We talked about the exercise problem. Yoga? I said. No, she said. Pilates? No. No, you could really pass out. She said I should get in a pool. Not a warm pool, nor a deep one. Not past my chest! Not swimming! Just walk in chest-deep water. The water will compress the blood vessels and make it easier to keep blood going up to my brain. If I don’t try to swim or go over my head I am unlikely to drown (my concern about swimming=passing out and quietly slipping under the water while the lifeguard is doing her nails), and with all that lovely pressure on my veins I will have plenty of oxygen in my brain! I will feel better while exercising that way. She also said that the Clinic has this (insane!!) inpatient rehab thing for people like me… and that it works well. Six weeks, inpatient!! Living at the hospital??! Gaah. No!! She could see I loathed this idea and said to just keep it in mind.

She also said that she doesn’t think I have endometriosis at all. It doesn’t hurt to check. But her thought it that it’s MTHFR plus too much estrogen, both of which she can treat. She also mentioned that menopause and POTS is hell on wheels, but that she can help manage it when the time comes. So I guess that’s something to look forward to!

And she thinks I should not try to get off the Cymbalta any time soon. It really does help with the symptoms for lots of people and lord knows it’s helped me. I’m at a comfortable cruising altitude of 30 mg a day. She said that if my husband thinks I’m too spacey, “Tell him to try going through the day with a constant head rush and see how he likes it!” Ah… so nice to be understood by one who’s actually lived it!!

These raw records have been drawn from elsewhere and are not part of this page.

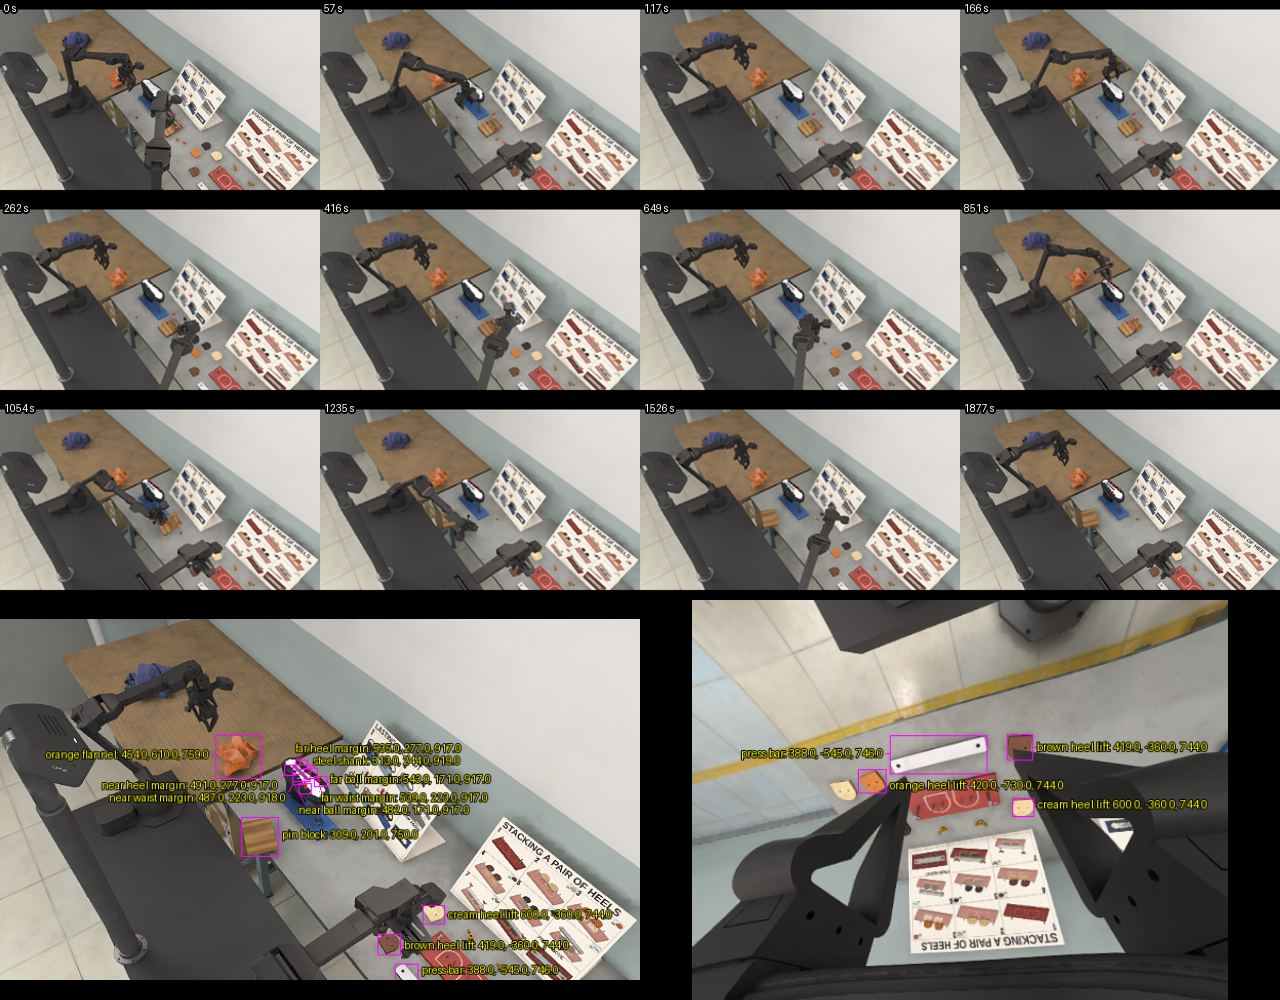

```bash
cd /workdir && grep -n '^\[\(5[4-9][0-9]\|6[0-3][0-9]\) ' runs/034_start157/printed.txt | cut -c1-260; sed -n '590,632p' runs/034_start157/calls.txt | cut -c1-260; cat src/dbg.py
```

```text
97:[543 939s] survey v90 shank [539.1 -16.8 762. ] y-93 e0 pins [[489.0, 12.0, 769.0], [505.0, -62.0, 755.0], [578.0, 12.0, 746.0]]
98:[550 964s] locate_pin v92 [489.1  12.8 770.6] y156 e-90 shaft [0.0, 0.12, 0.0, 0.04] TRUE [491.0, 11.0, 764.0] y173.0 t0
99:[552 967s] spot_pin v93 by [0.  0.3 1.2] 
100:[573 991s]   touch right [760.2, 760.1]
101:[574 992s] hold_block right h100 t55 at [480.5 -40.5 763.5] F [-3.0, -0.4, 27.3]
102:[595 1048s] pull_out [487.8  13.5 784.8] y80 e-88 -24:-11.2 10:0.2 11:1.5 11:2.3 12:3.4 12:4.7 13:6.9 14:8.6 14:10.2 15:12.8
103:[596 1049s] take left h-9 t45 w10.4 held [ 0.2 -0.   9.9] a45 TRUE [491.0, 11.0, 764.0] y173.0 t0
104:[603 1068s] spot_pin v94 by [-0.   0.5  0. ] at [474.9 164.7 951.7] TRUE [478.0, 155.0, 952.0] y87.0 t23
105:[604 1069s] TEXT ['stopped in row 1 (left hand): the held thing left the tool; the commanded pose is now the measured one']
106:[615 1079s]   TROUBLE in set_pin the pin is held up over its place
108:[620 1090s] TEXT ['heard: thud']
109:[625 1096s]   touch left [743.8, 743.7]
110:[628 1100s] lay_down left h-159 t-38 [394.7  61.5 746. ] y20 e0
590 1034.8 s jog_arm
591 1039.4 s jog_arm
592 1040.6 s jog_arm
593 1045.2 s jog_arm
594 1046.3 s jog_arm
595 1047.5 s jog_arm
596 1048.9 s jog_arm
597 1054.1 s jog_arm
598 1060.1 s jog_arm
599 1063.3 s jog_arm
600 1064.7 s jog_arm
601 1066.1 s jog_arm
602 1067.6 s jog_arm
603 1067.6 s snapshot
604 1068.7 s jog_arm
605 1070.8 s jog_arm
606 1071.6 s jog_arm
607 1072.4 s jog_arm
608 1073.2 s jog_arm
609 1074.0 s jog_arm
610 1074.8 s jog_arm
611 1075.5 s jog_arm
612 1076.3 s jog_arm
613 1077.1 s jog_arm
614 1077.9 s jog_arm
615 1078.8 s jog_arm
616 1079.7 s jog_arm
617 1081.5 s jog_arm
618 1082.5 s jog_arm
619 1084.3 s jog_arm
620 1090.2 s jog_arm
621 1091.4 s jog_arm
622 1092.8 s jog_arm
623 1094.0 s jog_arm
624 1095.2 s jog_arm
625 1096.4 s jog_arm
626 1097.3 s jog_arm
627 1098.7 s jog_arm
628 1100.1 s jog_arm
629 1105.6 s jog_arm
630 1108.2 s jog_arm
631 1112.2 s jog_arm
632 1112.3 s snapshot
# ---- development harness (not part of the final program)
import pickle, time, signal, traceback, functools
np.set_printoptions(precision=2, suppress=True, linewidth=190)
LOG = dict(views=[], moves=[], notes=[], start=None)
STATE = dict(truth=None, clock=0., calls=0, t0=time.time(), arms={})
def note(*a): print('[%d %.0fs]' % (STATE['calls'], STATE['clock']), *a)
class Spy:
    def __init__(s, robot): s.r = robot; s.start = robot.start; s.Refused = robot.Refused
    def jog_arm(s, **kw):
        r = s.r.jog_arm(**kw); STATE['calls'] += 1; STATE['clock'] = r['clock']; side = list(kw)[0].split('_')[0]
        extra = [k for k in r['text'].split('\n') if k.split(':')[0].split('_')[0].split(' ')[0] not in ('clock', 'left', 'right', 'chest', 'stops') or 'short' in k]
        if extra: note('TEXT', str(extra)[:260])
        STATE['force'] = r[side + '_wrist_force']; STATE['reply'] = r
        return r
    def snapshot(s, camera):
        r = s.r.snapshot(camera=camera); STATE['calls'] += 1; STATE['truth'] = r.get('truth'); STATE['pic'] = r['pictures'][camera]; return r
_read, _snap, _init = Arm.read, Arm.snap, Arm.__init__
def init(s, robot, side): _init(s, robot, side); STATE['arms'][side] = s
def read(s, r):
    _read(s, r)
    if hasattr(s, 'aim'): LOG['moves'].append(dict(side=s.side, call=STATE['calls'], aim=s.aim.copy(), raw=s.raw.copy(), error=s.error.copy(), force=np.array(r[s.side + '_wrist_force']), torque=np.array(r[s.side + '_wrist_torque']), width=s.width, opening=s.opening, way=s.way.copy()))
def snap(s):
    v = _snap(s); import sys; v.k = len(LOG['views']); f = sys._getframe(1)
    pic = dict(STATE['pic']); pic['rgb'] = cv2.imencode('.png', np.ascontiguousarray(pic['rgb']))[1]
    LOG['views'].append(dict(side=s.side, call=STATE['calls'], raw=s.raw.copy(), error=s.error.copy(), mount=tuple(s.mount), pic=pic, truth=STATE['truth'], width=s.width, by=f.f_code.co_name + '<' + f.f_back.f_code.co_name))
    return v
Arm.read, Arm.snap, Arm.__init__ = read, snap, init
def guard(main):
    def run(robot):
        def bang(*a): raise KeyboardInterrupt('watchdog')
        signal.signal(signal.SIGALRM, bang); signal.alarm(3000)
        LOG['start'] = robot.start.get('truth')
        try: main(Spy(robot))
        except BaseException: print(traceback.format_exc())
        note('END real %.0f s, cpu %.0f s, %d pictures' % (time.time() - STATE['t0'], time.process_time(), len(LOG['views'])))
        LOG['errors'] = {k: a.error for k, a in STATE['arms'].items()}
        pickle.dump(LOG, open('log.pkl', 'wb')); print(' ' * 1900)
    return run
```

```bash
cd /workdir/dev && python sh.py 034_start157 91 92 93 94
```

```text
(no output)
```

So. Step one, is do the shots for the next three months and then see what happens after that. Maybe I will need to keep going on the shots, or maybe will be well enough to switch to normal-person oral supplements. She does think it will help me feel better. Maybe even much better, although I dare not hope too much.

Meanwhile… back at the Clinic: I have the stress echocardiogram coming up on November 12, with a cardiologist appt to follow the same day. Then the endometriosis thing on Nov 14. She pointed out that it’s much harder to recover from surgery with POTS than without, and to expect it to take a while longer than they say it will.

And then…? Onward. All in all I’m optimistic about this. I think this has been useful. I feel that we are getting closer, ever closer, to a real solution.